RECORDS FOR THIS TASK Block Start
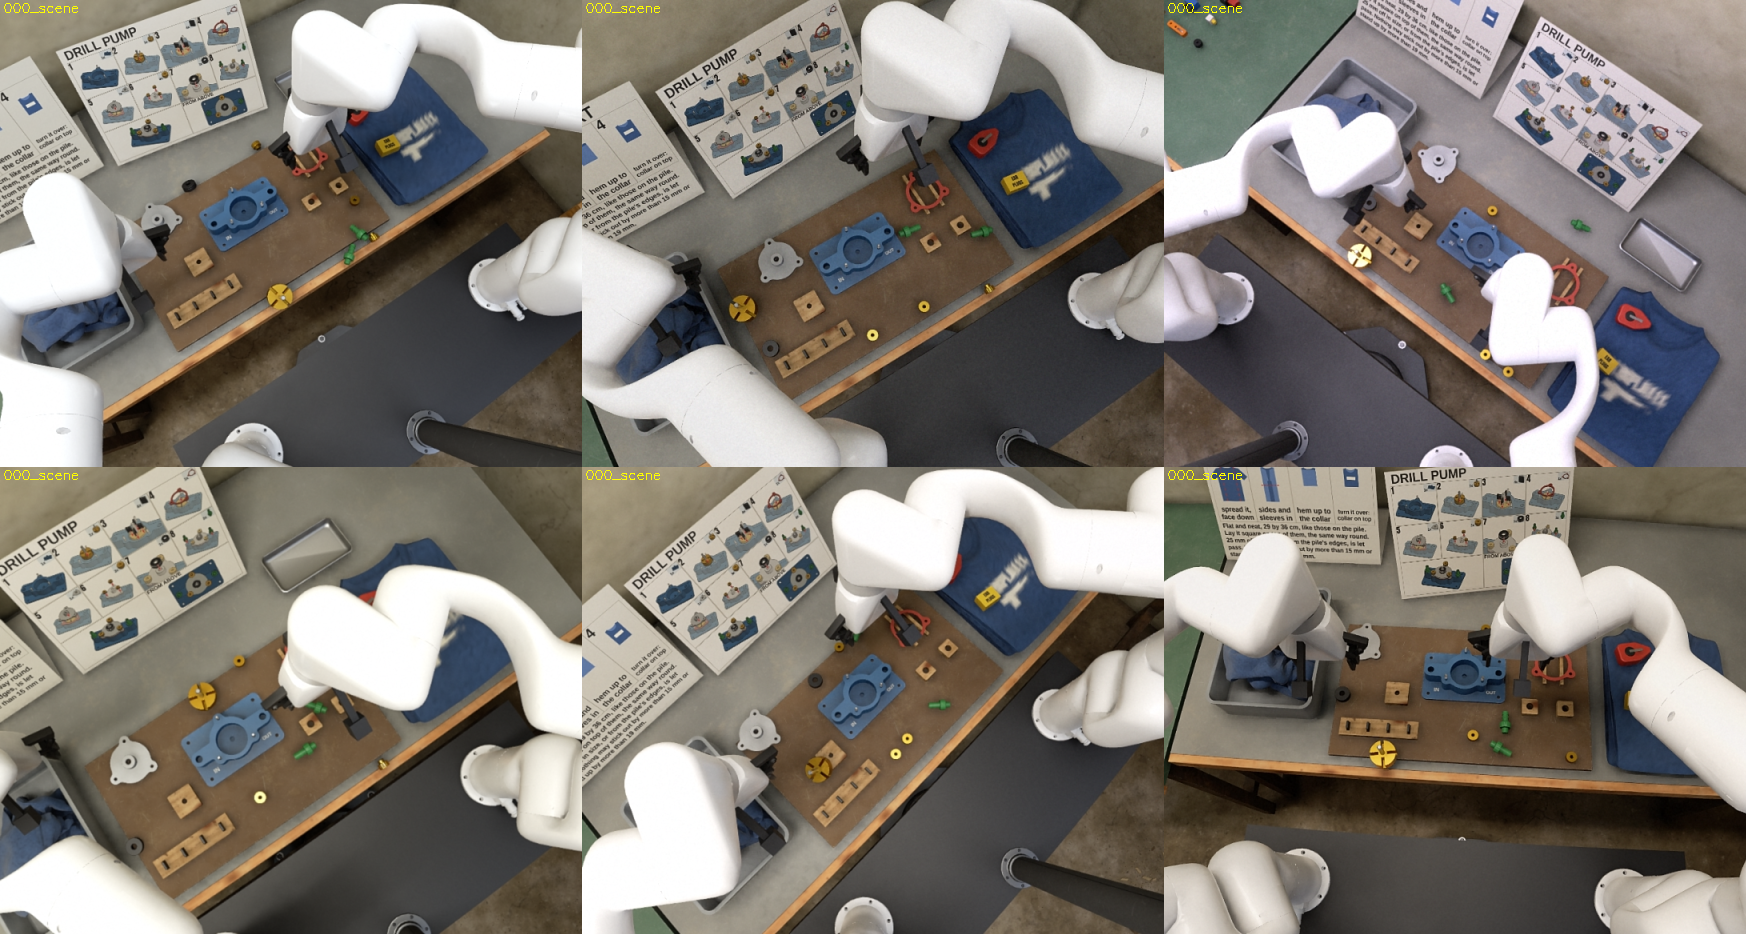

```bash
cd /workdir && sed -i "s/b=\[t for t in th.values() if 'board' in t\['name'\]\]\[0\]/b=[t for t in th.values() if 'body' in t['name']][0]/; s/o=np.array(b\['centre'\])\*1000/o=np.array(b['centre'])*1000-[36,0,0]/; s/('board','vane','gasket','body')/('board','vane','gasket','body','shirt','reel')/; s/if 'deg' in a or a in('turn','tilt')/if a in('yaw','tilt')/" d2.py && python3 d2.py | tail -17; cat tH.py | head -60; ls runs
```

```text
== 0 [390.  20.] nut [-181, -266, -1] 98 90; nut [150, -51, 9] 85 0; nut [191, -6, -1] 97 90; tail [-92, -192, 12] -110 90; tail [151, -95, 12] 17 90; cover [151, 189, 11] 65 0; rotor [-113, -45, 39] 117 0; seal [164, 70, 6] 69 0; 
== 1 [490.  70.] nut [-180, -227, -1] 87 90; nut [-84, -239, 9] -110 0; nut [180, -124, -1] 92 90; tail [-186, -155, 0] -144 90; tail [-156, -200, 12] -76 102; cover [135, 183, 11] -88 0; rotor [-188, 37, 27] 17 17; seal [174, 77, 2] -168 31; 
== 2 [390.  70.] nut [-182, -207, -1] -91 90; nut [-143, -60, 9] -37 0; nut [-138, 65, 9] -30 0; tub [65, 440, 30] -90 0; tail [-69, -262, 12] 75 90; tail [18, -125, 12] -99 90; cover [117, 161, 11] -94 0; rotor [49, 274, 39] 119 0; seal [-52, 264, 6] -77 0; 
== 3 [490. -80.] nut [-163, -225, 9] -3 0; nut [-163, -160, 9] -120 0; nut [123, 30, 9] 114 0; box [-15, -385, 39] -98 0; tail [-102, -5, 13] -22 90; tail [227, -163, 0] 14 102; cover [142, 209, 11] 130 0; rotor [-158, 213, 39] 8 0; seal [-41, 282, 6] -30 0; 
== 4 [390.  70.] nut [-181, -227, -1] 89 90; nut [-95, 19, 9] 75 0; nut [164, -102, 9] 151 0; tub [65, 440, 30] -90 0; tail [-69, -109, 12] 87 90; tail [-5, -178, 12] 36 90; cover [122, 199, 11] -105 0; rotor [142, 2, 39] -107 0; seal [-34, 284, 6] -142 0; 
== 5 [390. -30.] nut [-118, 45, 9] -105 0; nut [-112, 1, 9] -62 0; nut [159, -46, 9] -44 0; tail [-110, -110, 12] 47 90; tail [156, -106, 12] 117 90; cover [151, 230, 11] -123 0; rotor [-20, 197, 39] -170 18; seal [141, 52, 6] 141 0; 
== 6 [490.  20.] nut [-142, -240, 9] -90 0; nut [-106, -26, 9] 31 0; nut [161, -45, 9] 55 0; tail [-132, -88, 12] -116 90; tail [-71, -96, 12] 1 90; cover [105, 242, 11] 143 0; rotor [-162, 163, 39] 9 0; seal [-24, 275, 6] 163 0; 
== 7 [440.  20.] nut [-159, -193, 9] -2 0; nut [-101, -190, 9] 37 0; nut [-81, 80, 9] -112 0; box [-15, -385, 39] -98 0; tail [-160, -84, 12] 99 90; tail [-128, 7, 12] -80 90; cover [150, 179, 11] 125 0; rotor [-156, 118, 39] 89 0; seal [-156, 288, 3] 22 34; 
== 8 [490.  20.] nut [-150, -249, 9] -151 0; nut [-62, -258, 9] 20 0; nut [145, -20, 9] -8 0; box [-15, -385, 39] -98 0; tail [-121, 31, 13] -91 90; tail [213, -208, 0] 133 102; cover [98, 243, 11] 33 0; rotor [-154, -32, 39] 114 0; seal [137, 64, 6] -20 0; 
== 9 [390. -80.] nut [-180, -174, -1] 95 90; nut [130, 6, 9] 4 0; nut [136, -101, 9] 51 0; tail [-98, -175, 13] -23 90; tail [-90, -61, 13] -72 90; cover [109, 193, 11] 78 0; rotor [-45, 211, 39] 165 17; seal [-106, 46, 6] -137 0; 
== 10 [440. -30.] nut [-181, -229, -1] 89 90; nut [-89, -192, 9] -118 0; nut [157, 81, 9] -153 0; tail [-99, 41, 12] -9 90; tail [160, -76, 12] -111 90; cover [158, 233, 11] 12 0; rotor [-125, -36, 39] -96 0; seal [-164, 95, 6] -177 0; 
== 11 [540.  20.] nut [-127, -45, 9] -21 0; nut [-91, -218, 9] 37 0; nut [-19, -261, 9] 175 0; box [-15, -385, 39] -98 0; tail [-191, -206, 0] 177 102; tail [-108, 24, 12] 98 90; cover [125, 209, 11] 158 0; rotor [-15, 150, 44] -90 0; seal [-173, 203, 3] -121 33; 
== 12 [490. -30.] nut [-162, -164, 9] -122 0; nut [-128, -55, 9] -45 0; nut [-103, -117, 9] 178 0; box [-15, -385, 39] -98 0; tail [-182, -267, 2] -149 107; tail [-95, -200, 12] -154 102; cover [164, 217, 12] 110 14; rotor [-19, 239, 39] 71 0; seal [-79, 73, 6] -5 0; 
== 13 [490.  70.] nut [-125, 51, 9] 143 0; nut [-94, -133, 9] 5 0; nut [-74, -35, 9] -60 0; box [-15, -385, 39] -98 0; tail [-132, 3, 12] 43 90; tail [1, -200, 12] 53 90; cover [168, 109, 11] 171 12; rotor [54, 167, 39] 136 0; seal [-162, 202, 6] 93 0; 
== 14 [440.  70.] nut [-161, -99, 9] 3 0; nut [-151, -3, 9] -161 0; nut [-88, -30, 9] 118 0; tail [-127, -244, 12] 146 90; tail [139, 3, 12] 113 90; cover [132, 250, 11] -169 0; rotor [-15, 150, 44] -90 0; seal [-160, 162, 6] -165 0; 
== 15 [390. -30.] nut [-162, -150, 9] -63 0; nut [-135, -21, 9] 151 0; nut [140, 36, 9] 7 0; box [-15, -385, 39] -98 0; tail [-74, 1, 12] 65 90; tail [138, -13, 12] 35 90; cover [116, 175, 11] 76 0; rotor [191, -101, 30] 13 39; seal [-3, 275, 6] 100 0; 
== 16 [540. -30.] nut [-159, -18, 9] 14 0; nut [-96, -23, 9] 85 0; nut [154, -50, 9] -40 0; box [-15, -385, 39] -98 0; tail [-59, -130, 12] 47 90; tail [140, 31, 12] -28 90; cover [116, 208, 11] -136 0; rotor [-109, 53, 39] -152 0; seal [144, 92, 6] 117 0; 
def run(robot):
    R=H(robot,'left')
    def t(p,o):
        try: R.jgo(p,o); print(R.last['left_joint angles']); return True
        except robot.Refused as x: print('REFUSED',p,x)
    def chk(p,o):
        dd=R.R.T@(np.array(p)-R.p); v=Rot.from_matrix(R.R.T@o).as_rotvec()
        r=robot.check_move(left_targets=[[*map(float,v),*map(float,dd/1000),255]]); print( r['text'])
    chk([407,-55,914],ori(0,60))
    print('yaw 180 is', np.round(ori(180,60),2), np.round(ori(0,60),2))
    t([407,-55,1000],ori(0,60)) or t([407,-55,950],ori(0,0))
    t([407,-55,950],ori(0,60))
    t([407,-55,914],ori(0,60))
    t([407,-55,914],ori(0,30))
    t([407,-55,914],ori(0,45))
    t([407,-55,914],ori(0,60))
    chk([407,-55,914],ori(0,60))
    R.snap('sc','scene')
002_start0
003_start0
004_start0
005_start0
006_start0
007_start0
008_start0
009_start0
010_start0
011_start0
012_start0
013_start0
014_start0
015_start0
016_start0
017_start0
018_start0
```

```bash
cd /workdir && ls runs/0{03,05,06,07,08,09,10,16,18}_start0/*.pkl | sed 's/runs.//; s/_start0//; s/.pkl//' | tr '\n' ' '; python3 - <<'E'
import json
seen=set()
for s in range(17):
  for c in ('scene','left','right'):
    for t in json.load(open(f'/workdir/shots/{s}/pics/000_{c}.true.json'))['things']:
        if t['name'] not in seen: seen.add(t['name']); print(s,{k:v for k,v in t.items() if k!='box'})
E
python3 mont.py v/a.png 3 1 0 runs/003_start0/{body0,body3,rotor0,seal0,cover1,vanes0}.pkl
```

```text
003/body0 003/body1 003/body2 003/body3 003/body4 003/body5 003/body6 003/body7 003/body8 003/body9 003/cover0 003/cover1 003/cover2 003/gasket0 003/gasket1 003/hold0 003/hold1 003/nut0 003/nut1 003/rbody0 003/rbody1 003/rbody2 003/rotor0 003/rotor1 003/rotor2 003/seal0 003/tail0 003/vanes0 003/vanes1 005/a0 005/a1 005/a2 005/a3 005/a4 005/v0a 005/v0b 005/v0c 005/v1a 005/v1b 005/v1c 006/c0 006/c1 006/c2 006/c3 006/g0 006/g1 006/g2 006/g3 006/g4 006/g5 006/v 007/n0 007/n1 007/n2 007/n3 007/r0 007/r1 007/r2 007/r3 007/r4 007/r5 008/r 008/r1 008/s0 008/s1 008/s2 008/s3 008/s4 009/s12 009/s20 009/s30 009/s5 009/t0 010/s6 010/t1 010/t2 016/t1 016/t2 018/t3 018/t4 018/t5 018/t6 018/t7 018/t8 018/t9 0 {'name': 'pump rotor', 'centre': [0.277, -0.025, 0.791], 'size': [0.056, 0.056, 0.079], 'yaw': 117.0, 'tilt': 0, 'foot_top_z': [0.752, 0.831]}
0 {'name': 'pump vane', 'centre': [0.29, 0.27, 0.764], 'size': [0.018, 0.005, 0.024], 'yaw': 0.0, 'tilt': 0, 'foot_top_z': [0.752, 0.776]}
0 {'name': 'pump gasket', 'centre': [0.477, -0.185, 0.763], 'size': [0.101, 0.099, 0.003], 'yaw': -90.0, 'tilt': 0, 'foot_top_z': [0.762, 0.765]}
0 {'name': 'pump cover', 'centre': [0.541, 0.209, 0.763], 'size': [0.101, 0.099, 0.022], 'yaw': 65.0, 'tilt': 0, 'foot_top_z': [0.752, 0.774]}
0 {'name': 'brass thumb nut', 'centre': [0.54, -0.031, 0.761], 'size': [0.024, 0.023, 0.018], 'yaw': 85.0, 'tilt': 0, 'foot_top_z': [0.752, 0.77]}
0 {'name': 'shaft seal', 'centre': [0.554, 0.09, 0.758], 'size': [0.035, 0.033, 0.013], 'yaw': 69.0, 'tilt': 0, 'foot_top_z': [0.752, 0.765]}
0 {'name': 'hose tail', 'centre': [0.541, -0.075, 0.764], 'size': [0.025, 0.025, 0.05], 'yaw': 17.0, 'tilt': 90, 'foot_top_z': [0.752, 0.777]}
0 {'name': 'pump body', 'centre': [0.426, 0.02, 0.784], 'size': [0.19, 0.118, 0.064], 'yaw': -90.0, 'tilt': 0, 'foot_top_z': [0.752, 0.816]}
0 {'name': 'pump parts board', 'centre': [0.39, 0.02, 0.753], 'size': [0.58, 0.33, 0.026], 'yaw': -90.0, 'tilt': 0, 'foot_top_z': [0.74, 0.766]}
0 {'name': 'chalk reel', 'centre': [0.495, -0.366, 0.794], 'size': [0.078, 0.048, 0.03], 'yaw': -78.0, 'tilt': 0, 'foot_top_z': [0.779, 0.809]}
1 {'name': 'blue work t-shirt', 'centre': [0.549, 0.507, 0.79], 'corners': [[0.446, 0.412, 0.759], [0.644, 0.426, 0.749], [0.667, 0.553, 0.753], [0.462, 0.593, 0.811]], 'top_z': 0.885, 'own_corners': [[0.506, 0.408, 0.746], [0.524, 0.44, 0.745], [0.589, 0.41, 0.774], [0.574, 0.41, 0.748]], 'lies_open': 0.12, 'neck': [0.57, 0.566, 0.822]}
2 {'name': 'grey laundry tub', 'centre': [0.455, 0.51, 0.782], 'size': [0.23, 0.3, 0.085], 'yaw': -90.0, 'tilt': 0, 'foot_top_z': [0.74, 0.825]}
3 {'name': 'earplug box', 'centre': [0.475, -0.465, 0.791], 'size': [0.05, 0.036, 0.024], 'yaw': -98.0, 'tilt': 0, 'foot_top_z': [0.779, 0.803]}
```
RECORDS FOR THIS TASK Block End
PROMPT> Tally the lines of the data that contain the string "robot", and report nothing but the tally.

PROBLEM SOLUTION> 4